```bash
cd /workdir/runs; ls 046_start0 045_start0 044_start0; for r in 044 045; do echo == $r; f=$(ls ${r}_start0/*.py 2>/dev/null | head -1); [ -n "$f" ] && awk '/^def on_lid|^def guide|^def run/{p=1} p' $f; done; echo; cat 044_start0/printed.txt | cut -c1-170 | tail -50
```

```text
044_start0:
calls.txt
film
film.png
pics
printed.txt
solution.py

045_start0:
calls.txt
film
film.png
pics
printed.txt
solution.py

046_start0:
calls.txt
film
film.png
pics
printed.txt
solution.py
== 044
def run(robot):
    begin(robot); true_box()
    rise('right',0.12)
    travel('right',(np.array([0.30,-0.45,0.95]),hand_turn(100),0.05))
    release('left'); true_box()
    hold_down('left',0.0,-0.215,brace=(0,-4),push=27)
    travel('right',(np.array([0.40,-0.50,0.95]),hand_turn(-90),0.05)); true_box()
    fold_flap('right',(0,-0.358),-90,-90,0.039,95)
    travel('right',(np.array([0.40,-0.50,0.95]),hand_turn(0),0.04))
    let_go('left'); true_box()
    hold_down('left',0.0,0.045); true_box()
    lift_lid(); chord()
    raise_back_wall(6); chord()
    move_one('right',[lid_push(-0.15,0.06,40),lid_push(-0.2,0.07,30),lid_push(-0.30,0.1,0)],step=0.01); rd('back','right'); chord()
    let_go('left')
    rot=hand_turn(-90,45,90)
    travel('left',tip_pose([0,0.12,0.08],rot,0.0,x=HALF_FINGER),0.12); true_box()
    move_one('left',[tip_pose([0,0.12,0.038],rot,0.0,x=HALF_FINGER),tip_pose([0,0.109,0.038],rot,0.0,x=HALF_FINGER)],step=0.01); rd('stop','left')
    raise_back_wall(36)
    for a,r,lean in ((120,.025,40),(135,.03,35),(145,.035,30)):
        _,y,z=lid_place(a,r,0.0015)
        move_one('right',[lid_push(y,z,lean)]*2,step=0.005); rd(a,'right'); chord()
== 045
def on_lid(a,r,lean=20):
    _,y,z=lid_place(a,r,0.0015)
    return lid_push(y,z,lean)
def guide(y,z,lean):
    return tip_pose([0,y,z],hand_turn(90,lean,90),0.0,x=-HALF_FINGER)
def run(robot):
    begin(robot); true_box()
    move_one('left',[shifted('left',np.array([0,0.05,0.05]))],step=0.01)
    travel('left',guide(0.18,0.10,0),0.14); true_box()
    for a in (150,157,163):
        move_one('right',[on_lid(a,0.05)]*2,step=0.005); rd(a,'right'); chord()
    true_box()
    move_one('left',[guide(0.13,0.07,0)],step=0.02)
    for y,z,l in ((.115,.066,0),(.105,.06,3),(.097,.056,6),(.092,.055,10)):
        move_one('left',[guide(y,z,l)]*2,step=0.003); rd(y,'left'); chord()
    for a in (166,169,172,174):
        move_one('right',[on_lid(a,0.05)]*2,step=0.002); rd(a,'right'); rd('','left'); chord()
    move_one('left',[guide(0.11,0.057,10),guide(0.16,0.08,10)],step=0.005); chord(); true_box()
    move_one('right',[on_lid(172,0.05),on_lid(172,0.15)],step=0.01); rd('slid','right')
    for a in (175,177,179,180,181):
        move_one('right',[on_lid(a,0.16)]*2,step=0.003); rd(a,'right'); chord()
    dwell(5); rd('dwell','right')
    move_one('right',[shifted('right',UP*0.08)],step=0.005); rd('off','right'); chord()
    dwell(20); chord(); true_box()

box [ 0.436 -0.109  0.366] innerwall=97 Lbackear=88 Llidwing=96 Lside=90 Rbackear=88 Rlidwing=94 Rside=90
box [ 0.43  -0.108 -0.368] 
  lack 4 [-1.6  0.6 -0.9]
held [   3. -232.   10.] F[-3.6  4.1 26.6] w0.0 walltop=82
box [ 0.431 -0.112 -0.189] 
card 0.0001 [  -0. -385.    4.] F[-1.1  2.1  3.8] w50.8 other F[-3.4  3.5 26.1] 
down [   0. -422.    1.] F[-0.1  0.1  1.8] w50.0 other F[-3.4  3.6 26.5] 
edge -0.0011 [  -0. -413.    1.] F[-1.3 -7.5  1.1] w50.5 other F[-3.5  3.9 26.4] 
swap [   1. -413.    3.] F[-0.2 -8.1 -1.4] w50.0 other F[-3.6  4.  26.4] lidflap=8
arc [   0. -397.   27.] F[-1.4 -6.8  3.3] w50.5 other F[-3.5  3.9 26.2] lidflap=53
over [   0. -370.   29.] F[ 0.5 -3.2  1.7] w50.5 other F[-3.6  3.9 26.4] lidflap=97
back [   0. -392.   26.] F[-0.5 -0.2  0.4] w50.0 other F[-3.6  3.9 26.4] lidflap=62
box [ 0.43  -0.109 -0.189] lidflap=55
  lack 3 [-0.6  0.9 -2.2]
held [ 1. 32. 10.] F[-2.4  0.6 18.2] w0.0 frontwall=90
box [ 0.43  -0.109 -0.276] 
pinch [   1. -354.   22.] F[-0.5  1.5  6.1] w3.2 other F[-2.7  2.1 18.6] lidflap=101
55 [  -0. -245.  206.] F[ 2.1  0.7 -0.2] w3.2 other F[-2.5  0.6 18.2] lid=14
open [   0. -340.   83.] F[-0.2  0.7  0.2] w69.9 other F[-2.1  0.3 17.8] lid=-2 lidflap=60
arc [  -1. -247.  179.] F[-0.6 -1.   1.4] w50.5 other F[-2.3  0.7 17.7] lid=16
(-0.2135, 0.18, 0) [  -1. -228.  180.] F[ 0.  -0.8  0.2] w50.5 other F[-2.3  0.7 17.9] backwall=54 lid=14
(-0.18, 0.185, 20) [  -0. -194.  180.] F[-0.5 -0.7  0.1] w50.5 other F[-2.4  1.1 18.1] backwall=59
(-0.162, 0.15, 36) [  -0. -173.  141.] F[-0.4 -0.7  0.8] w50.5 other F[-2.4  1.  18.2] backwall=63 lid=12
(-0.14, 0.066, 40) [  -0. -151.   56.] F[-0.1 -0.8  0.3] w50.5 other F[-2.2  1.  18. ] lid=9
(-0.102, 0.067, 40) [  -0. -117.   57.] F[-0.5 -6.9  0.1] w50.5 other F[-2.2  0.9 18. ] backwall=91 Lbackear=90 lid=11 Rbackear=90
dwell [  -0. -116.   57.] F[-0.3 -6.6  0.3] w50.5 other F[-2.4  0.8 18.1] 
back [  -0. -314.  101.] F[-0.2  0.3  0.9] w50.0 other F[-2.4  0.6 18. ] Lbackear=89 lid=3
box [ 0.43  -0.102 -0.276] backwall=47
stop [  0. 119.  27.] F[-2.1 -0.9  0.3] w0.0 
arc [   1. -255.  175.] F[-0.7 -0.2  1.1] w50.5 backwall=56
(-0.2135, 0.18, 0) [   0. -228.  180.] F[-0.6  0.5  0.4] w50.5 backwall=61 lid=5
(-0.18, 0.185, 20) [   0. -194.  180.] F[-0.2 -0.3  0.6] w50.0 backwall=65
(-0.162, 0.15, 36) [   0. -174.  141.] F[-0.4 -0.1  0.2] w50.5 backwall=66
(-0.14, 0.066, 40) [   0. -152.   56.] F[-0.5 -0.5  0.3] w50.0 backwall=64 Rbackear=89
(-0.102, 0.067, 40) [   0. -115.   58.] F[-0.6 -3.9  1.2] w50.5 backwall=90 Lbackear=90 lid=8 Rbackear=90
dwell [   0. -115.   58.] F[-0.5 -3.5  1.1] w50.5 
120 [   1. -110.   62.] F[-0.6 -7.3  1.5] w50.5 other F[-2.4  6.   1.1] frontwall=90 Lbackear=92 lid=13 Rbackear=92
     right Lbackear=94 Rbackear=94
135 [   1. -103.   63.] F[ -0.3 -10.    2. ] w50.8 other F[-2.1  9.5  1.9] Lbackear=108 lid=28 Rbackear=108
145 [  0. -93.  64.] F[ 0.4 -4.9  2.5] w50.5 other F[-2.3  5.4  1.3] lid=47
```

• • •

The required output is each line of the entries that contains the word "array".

    travel('right',(np.array([0.30,-0.45,0.95]),hand_turn(100),0.05))
    travel('right',(np.array([0.40,-0.50,0.95]),hand_turn(-90),0.05)); true_box()
    travel('right',(np.array([0.40,-0.50,0.95]),hand_turn(0),0.04))
    move_one('left',[shifted('left',np.array([0,0.05,0.05]))],step=0.01)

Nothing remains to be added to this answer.